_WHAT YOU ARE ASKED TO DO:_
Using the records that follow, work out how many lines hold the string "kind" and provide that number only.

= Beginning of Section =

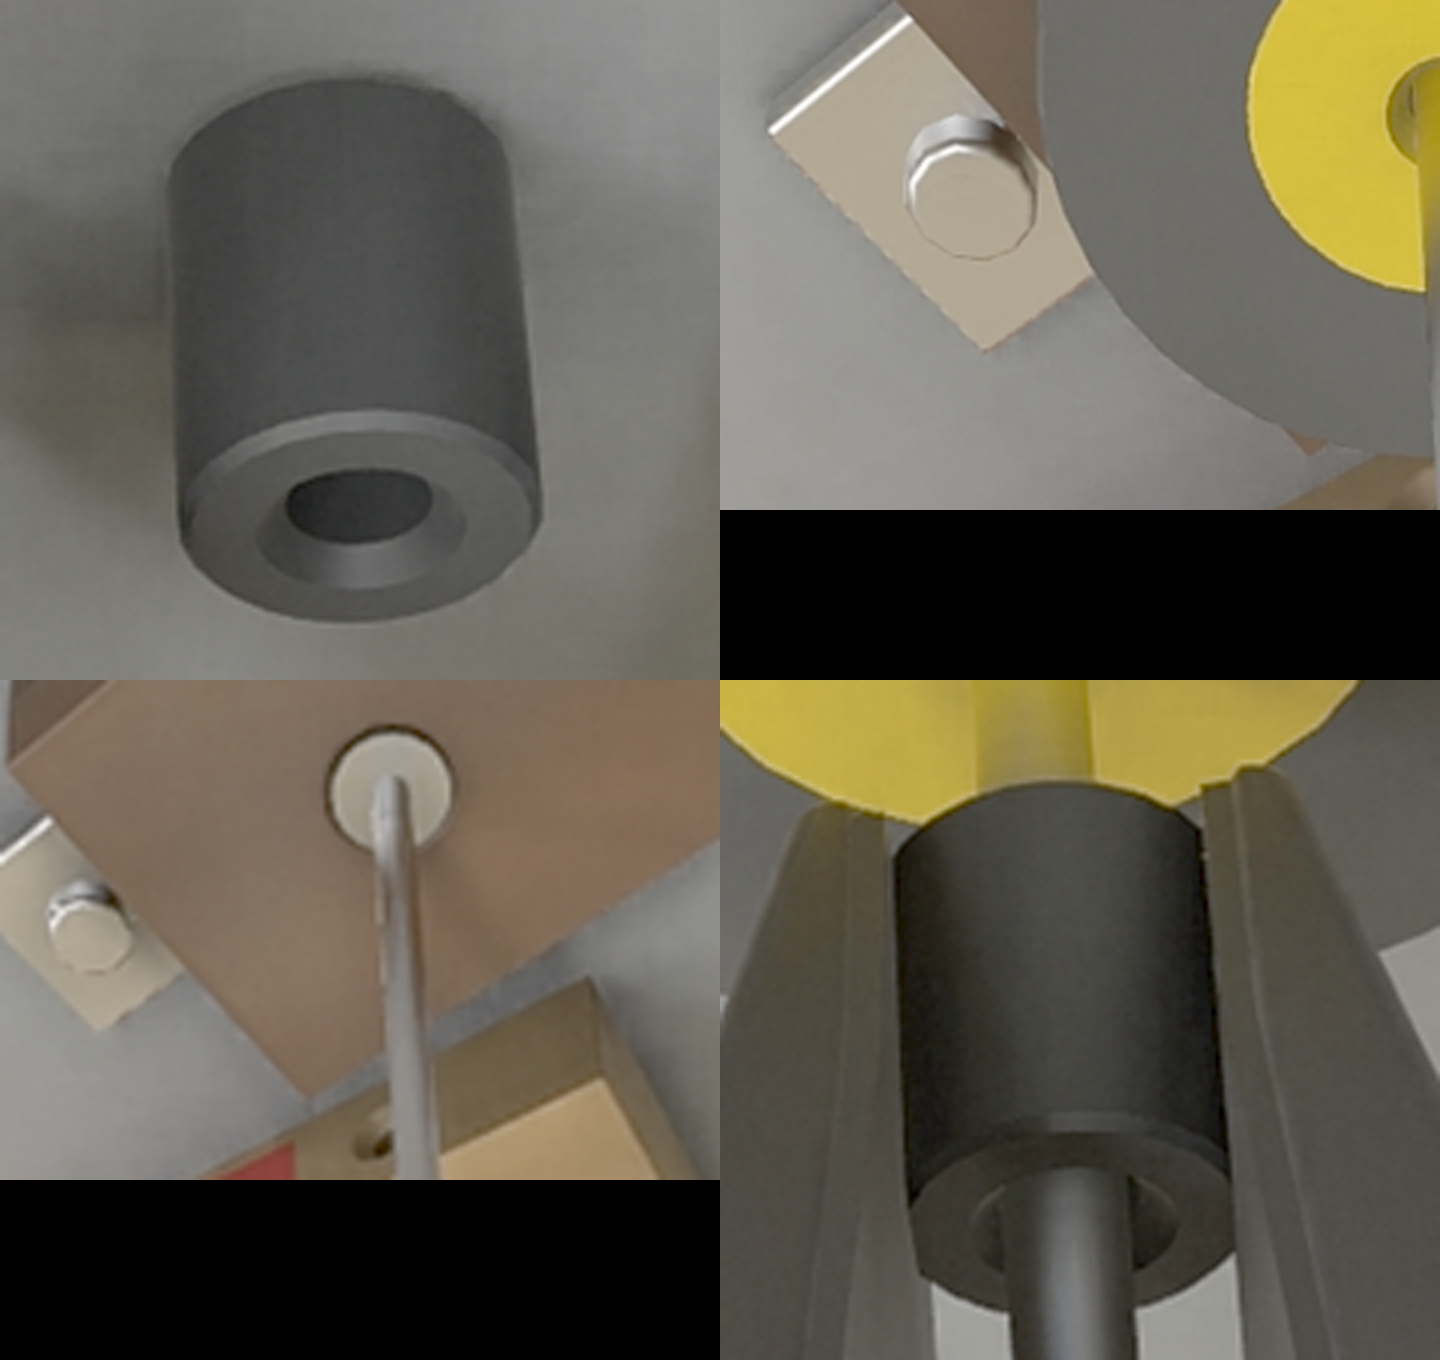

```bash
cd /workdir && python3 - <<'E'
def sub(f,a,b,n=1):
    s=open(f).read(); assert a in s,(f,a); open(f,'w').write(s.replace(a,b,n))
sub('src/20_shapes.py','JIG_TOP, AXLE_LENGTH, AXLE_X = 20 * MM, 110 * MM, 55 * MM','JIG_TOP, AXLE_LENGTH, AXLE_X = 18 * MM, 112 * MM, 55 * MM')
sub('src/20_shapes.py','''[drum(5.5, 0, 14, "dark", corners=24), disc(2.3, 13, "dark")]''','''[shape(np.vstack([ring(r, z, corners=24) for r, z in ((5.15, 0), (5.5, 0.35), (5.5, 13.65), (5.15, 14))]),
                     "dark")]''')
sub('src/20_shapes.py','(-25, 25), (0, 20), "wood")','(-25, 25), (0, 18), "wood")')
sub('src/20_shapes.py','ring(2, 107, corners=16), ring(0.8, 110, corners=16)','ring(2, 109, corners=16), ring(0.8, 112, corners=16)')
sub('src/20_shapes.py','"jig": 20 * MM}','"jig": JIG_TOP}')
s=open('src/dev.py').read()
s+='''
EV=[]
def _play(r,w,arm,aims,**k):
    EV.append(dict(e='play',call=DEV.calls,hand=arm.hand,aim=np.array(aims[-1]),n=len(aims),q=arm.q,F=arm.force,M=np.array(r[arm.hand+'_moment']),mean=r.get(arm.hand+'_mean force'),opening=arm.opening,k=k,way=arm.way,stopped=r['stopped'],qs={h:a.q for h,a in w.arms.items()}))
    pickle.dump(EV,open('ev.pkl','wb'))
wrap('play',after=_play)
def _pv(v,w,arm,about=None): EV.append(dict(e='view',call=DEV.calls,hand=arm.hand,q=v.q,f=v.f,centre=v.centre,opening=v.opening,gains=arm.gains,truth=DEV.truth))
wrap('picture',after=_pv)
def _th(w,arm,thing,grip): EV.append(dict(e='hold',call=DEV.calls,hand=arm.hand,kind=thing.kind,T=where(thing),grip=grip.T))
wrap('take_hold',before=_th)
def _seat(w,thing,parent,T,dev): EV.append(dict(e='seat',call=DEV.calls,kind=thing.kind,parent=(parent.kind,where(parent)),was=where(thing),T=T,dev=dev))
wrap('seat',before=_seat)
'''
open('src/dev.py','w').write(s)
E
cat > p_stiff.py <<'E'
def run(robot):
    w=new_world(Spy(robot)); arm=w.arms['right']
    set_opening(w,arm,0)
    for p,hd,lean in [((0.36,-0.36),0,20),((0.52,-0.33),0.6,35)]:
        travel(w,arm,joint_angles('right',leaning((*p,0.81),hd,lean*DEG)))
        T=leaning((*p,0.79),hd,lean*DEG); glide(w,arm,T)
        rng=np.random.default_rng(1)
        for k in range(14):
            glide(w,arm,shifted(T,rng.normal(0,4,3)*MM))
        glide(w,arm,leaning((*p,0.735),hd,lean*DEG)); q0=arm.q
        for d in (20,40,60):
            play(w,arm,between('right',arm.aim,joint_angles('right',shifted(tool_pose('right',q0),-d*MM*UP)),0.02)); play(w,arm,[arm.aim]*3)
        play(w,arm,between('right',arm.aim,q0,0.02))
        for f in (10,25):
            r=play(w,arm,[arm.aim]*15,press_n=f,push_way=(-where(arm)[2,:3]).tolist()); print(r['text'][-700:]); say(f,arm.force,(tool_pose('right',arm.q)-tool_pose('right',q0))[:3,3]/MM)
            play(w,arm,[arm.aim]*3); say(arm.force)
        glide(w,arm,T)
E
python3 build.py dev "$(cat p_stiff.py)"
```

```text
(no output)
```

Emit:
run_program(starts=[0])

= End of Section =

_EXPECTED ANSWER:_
2